— О… — Она едва могла говорить. — Эта крыса! Этот хорек!
— То и другое сразу? — Он взял ее руку, чтобы помочь ей идти побыстрее.
Она позволила, но не могла успокоиться.
— Да если бы у меня был факел, я подожгла бы его ненавистный магазинчик!
— Мы сможем поджечь его на обратном пути из города, — милосердно сказал Алек.
— Это большое искушение. Хотела бы я никогда не видеть этого места.
Он ухмыльнулся:
— Вот так поворот! Мне следовало бы вернуться и поблагодарить мистера Преннера — он убедил вас там, где я полностью провалился.
— О, вот этого не надо!
Он рассмеялся. Крессида знала, что он смеется над ней, но она все еще пребывала в таком нервном возбуждении, что просто продолжала шагать вперед. Он оставался таким спокойным, таким невозмутимым. А ведь он ударил человека, лишил его сознания! И сделал это очень умело. Крессида время от времени поглядывала на него со смешанными чувствами: она была потрясена, восхищена и немного завидовала ему. Ей так хотелось самой наподдать мистеру Преннеру.
Он перехватил ее взгляд и поднял брови:
— Все в порядке?
Она быстро отвела глаза и стала смотреть прямо перед собой.
— Все прекрасно.
Она заметила, что он все еще улыбается. Он оставил ее в таверне, сказав, что должен отлучиться до ужина, поскольку у него есть поручение. Крессида прошла в свою комнату и долго смотрела в окно, наблюдая суетную жизнь Лондона. Она не знала, что и думать обо всем этом. У отца был бизнес с этим жалким негодяем Преннером, он продавал литографии определенного сорта.
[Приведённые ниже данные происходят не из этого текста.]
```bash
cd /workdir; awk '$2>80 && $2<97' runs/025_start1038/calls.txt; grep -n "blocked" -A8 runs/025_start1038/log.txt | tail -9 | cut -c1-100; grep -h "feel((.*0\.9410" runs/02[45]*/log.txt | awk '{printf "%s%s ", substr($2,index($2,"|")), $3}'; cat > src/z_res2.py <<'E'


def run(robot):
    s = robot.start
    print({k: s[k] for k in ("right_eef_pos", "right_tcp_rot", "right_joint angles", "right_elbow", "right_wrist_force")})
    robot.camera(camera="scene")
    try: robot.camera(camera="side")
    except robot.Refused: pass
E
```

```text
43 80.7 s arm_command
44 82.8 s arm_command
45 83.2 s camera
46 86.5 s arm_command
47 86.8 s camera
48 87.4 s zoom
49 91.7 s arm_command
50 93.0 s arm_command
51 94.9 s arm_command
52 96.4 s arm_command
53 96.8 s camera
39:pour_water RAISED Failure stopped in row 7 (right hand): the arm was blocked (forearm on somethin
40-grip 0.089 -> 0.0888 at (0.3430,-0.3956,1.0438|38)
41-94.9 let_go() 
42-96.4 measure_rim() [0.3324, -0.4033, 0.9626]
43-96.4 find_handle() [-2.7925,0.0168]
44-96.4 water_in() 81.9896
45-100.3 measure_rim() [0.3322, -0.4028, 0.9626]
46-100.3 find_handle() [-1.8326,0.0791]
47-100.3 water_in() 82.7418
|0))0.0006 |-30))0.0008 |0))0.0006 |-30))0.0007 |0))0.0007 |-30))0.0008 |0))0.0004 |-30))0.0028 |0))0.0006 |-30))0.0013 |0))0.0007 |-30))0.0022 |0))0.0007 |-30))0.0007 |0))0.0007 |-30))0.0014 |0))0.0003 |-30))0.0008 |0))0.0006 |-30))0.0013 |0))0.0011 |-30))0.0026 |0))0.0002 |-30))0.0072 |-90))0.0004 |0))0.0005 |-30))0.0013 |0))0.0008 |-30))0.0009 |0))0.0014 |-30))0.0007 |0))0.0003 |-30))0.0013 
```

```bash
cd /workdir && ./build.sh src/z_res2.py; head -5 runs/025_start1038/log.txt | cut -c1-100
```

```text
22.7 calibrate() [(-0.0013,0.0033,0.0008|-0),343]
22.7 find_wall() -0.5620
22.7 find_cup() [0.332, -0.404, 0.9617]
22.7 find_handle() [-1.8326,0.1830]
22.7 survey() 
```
Она могла понять, почему он ничего не сказал им об этом, потому что литографии скорее всего были похожи нате, которые она видела в магазине. Наверное, ей не стоило удивляться. У отца вошло в привычку рисовать для них маленькие смешные картинки в письмах, которые он посылал домой. У него всегда было прекрасное чувство юмора. А, появляясь дома, он рисовал миниатюрные портреты ее и Калли, которые потом брал с собой. Она понимала, что мистер Преннер не стал бы платить за рисунки кроликов и птичек или портреты девочек.
Крессида вздохнула. Может быть, ей и не стоило удивляться тому, что она узнала об отце. Всю ее жизнь он больше отсутствовал, чем был рядом, пока три года назад не оставил армию. Сколько Крессида помнила, он очень редко проводил дома больше нескольких недель подряд. Ее представление об отце складывалось по большей части из бабушкиных рассказов, которая считала, что их отец был самым умным, самым благородным и замечательным на всем белом свете. Приезжая в отпуск, он был веселым и добрым, много смеялся и был полон всяких фантастических замыслов. У него в карманах всегда были припасены конфеты для малышек и подарок для его матери. Крессида обожала отца как некое благородное и щедрое существо, время от времени появляющееся в ее жизни, но едва ли она могла сказать, что хорошо знает его.
За последние два года ее обожание несколько умерилось. Она повзрослела и смотрела на него уже совсем другими глазами. Он все еще оставался для нее обаятельным, но не только. Потому что был вспыльчивым, сумасбродным и расточительным. Иногда он бывал наглым, блефовал и, казалось, не понимал, почему Калли стала такой тихой и замкнутой. Может быть, они, взрослые, были для него такой же загадкой, как и он для них. Завоевать привязанность маленьких девочек легко, особенно если бабушка, пока его не было дома, каждый вечер пела ему дифирамбы, но две взрослые женщины видели его недостатки, и нравиться им было труднее.
Калли пережила неудачное замужество и вернулась домой еще более тихой, чем была раньше, а Крессида, после того как бабушка стала терять рассудок, превратилась в практичную домохозяйку. Отец являлся домой все такой же обаятельный и энергичный, как прежде, но они стали другими и уже не тянули к нему руки, затаив дыхание, когда он возникал на пороге с ранцем на плече. В общем, отец отвык жить дома, и они уже давно смирились с его постоянными отлучками.
Где-то в городе колокол на башенных часах начал отсчитывать время. Тени на улице стали длиннее, потом все подернулось серой дымкой, хотя небо было ясное. Приближалось время ужина. Майор распорядился, чтобы еду принесли в гостиную, и должен был ждать Крессиду там. Крессида умылась. Был еще один мужчина, которого она не могла понять, хотя в этом случае ее извиняло то, что она узнала его недавно. По некоторым сведениям, он был предателем и обманщиком, человеком, который пять лет, отсутствовал, а потом вернулся, как ни в чем не бывало, не сказав ни слова в свое оправдание. По Марстону ходили слухи, что эти годы он мог заниматься чем-нибудь противозаконным — от грабежей и мошенничества до убийств.